Despite its robustness, the intensity-based method relies on several important assumptions. First, it depends on accurate fluorophore concentration measurements, typically obtained via absorbance spectroscopy using extinction coefficients that may vary with buffer composition, pH, or labeling environment [47,48]. Second, fluorescence yield can be modulated by the local chemical environment, meaning that calibration performed in bulk solution may not accurately reflect intracellular behavior. Third, the method assumes linear excitation conditions, where fluorescence intensity scales proportionally with excitation power. As shown by Nagy, Wu, and Berland [15,30], this linearity holds in the low-power regime but breaks down at higher excitation intensities, where photon absorption approaches or exceeds the spontaneous emission rate. This leads to excitation saturation, distorting the PSF shape and invalidating volume models based on Gaussian optics. To avoid such artifacts, all experiments in this study were performed under carefully validated linear conditions. However, when applying the method to other systems, users should independently verify that excitation remains in the linear regime to ensure accurate quantification.
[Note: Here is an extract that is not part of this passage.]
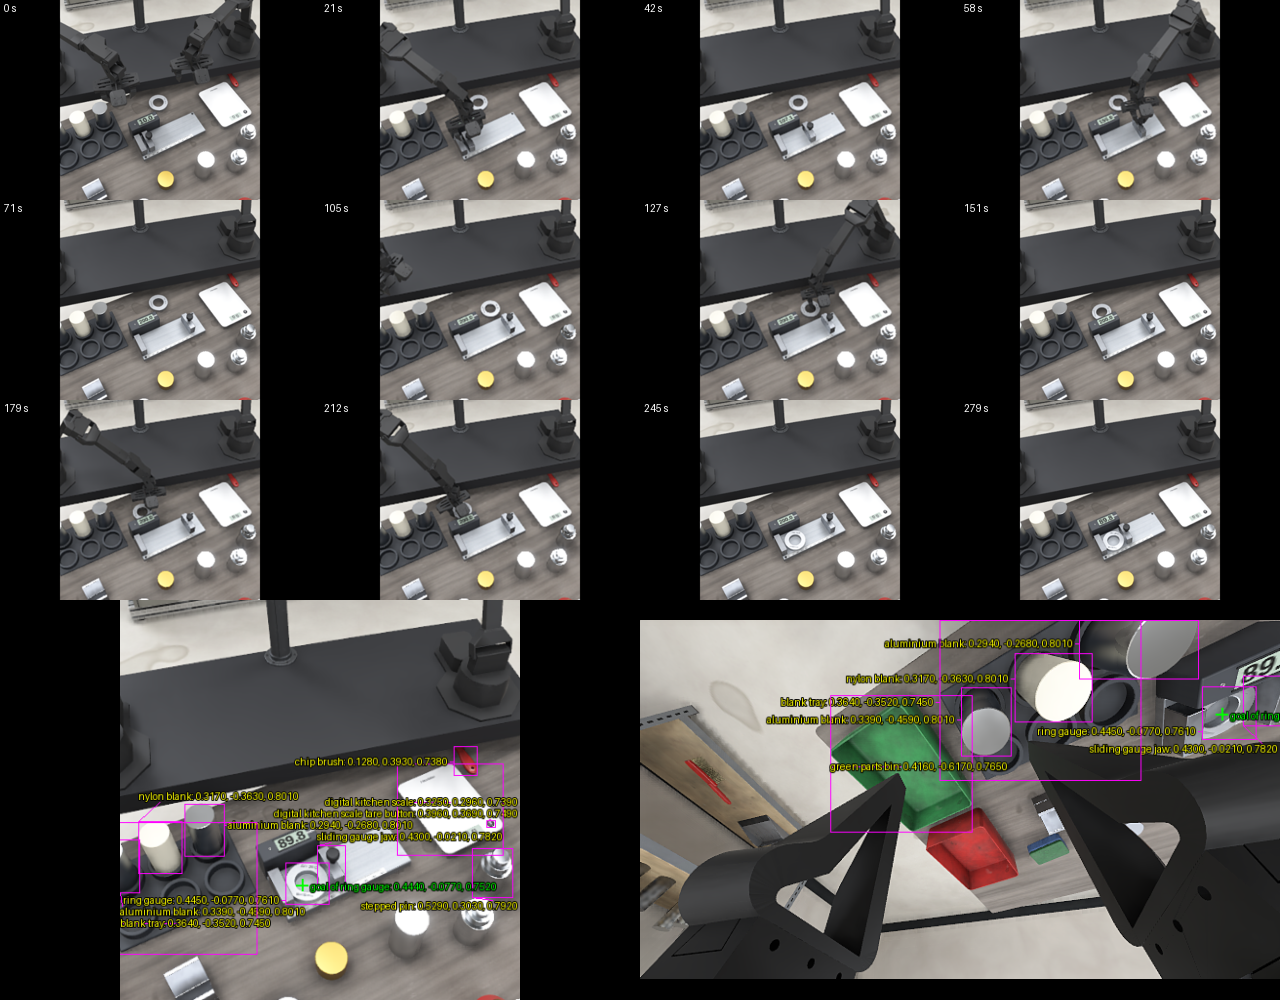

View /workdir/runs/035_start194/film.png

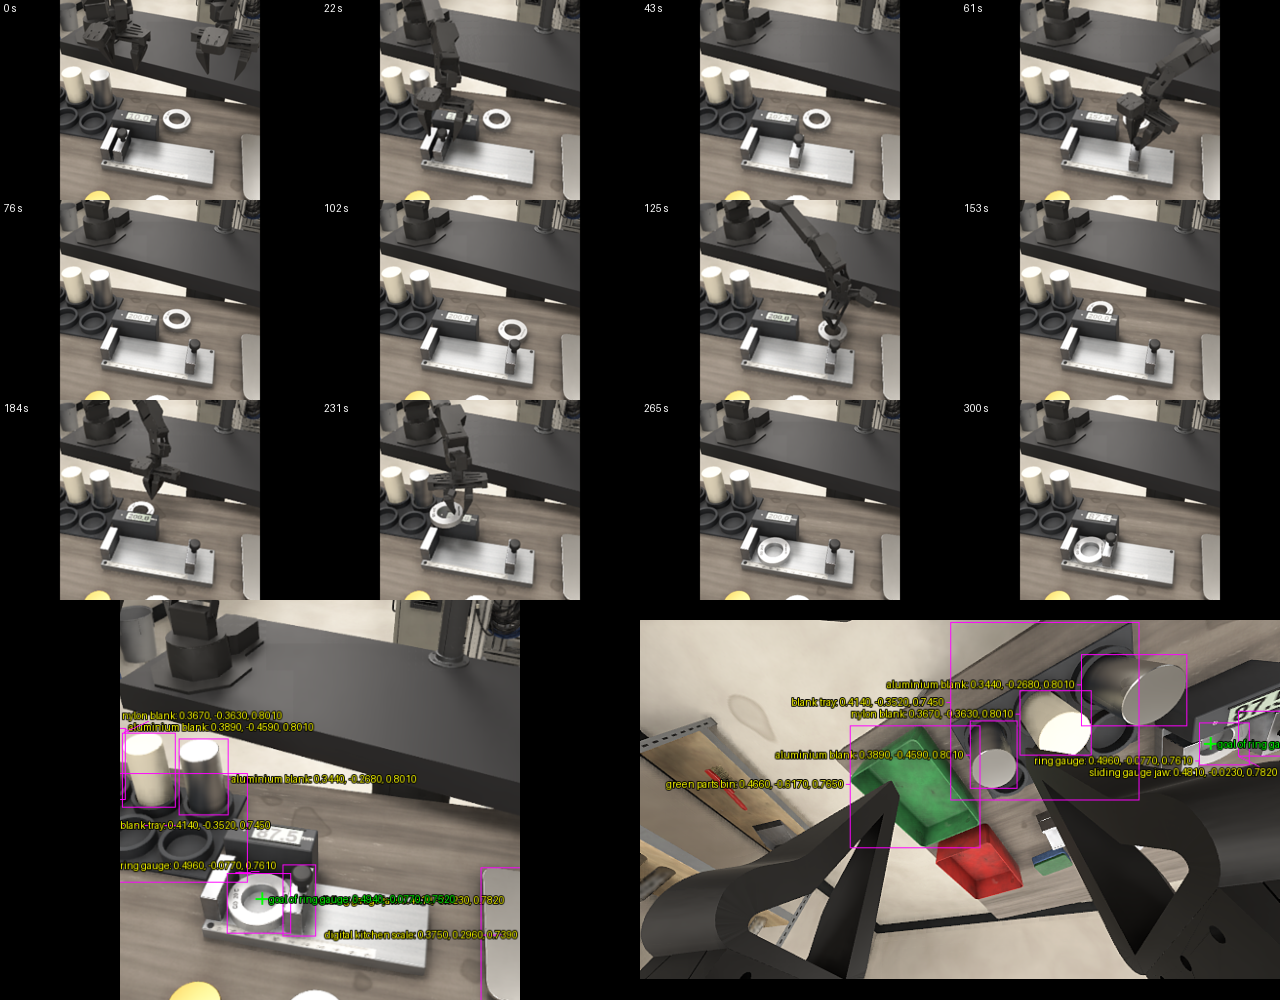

Finally, the intensity-based approach assumes a well-characterized and stable observation volume, V P S F , derived from the squared point-spread function (PSF2). In this study, the volume was estimated using nanobead-based 3D PSF profiling, constructed by stepping the objective in fixed axial increments (150 nm). However, in certain instances, the actual step size may deviate from the commanded value due to things such as mechanical backlash, thermal expansion, or positioning errors inherent to motorized systems. These deviations can distort the integrated PSF2 profile and introduce systematic over- or underestimation of the observation volume, even within a single acquisition, particularly during z-stack sequences. While averaging across multiple beads helps reduce variability, it cannot fully correct for such systematic distortions. Future implementations could benefit from hardware-based axial stabilization, such as FREVR (Focus Readjustment for Enhanced Vertical Resolution) [49], which uses interferometric feedback to maintain sub-nanometer z-positioning throughout acquisition.
It is also important to note that all measurements in this study were acquired on a custom-built two-photon micro-spectroscope, as described in Section 4.2.1 and in previous work [38]. The absolute excitation volume reported here is therefore instrument specific. Implementing the intensity-based calibration strategy on other microscopes will require analogous characterization of the point-spread function and observation volume on each platform, together with verification that excitation remains in the linear regime.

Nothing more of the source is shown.